Que a "fuga" seja apenas para o futuro, pois mais não temos para onde ir. Mas poderíamos deixar a literatura, a arte, a arquitetura, o cinema, tantas, tantas, coisas mais? O que ficaria então, depois do abandono da razão, da linguagem simbólica? Não conseguimos regressar às árvores, perder o bipedismo, o polegar oponível. É muito provável que a espécie humana se venha a extinguir, como a tantas outras poderosas espécies aconteceu no passado, mas regressões não são possíveis.
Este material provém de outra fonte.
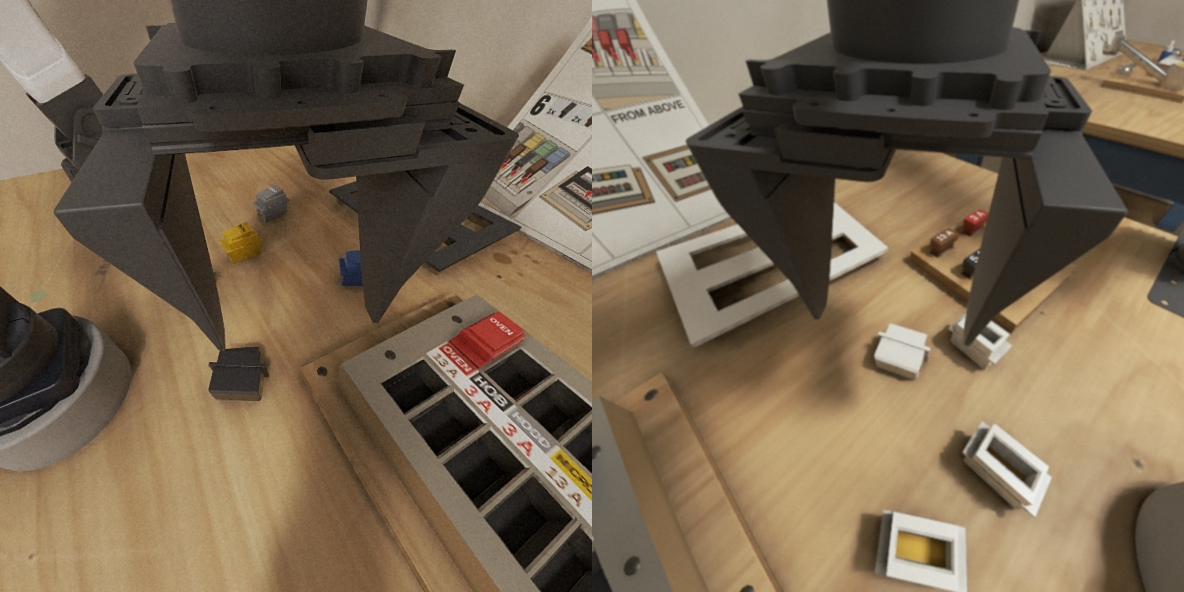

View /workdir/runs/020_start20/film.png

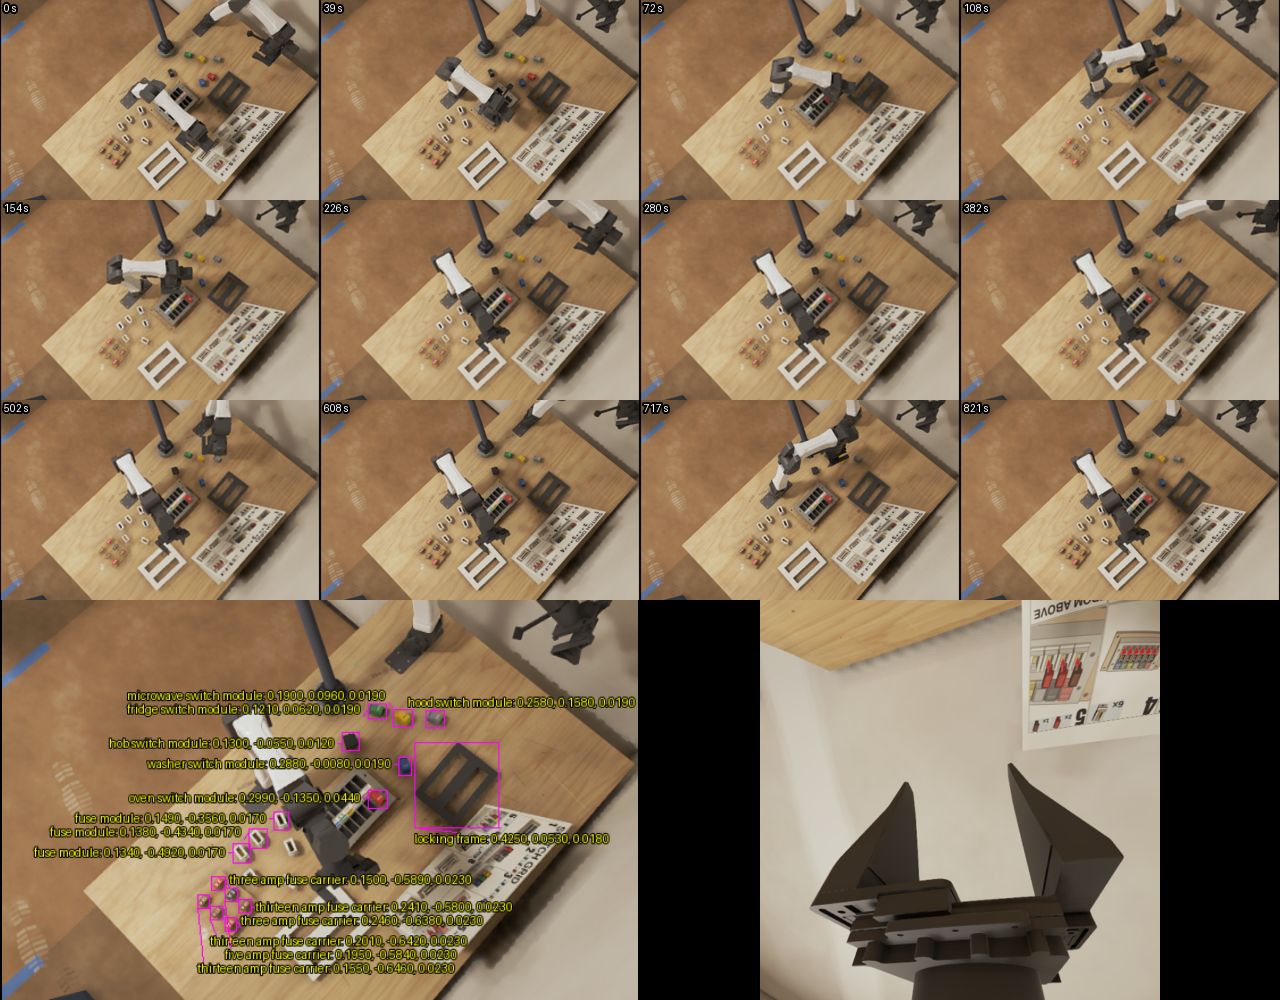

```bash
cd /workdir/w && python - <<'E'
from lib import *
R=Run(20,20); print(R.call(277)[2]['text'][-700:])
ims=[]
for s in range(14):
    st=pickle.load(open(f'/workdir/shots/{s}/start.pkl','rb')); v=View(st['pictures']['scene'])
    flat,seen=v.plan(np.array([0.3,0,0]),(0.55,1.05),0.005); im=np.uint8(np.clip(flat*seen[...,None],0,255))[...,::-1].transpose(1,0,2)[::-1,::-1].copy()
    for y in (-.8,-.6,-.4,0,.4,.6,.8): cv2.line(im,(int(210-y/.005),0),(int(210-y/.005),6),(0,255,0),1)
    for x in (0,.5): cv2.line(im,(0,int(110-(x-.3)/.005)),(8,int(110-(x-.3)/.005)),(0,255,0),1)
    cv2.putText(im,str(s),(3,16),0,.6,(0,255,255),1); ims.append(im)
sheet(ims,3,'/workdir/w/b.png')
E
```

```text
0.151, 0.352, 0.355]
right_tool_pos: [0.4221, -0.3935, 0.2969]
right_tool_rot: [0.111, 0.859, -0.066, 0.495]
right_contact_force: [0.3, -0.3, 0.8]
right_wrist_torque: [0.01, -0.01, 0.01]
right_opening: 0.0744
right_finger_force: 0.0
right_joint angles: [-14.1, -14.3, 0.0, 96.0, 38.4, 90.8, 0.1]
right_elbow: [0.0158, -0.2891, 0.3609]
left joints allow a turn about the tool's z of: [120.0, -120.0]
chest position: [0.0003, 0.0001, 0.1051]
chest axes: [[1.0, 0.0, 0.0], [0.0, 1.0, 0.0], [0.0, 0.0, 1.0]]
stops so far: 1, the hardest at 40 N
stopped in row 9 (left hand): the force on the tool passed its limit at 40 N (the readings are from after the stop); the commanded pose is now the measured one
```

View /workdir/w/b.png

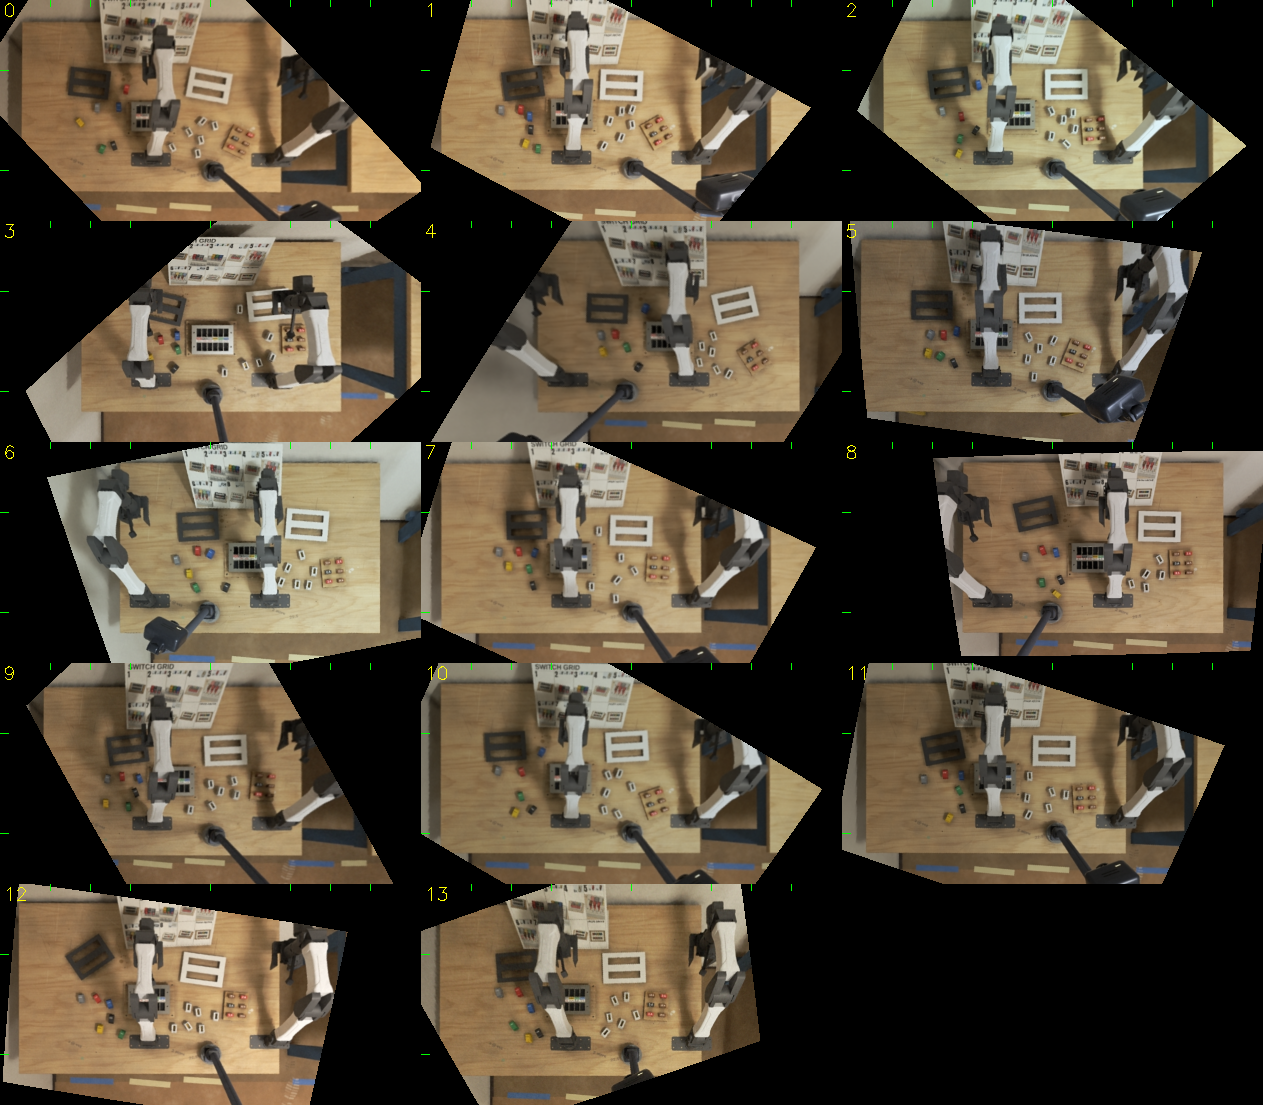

Uma viagem pedestre, com meios relativamente reduzidos, apenas quer vislumbrar a memória que permanece nas nossas células, porque o que aqui se procura é o futuro, é a impossibilidade de parar, mesmo a vertigem da velocidade, ou um ponto em que algo se funde e passa a ser uma matéria diferente. 
Serra dos Candeeiros, Porto de Mós. 8 de maio de 2019

Não é possível. As cidades são um sonho que não podemos abandonar. Termos que as continuar a aperfeiçoar, trazer mais natureza para dentro de si, integrar o conhecimento cada vez mais vasto que temos da realidade. As cidades são o berço da democracia e da participação, são confluência de saberes longamente maturados, são invenção do passado, comunicação, teia de relações entre diferentes. São possibilidade de futuro e de liberdade. São ameaçadoras, muitas vezes destruidoras, mas não deixam de ser também lugares de união, corpo de vanguarda, corpo de resistência ao retrógrado. São o espaço universal que continuamente se expande. Solo e casa comum, são arquitetura sublimada, são futuro, floresta, labirinto, construção e vazio, montanha e oceano, célula e ouro, pássaro e fogo, medo e desenho. Lugar único de fuga imóvel.
Serra dos Candeeiros, Porto de Mós. 8 de maio de 2019

Saio de Porto de Mós e inicio de imediato a subida à serra dos Candeeiros, pelo lado norte. Atingindo as cotas mais elevadas, deixa de haver desníveis relevantes. A paisagem é tranquila e o caminhar também. Ao fim do dia chego ao Cabeço Gordo e deste desço para o Arco da Memória, que evoca os domínios agrários da Abadia de Alcobaça. Irei pernoitar nas proximidades do Moinho da Portela. Estou também, de novo, com torres eólicas por perto. Não chovera durante toda a tarde. Quando monto a tenda tenho tudo seco.
Arco da Memória, Serra dos Candeeiros, Porto de Mós. 8 de maio de 2019

Serra dos Candeeiros, Porto de Mós. 8 de maio de 2019



Dia: 2019/05/08, quarta-feira
Lugar referência: Porto de Mós
Pernoita: Serra dos Candeeiros
Quilómetros percorridos: 32,5
Quilómetros acumulados: 384,6
Concelhos atravessados: Batalha; Porto de Mós; Alcobaça
Cartas militares: 308; 318; 317
Fotografia inicial: dg901467, 06h36
Fotografia final: dg901907, 20h17
Duração trabalho fotográfico: 13h41
Fotografias: 441
Somatório fotografias: 5124
Fotografias selecionadas: 105 (23,81%)

1 comentário:

  1. Bela e sensata a tua defesa da cidade infinita, onde foi possível construir, resumindo, a civilização tal como a conhecemos. O objetivo agora será a construção de novas utopias dentro dos seus limites. E neste aspeto a arquitectura é um instrumento vital dessa possível transformação. O problema da requalificação das cidades é o seu legado, as suas estruturas, o seu ordenamento atual. O que fazer com ele ? Talvez seja mais fácil mudar primeiro o homem. E se ele mudar, tudo muda, mesmo que essa mudança profunda seja apenas uma nova consciência do real. E quantas oportunidades nascerão ? Muitas, decerto. Porém, também a consciência dos homens tem um legado, uma estrutura de valores que foram sedimentados através nos anos, dos séculos. Precisamos por isso também de novos arquitetos do pensamento.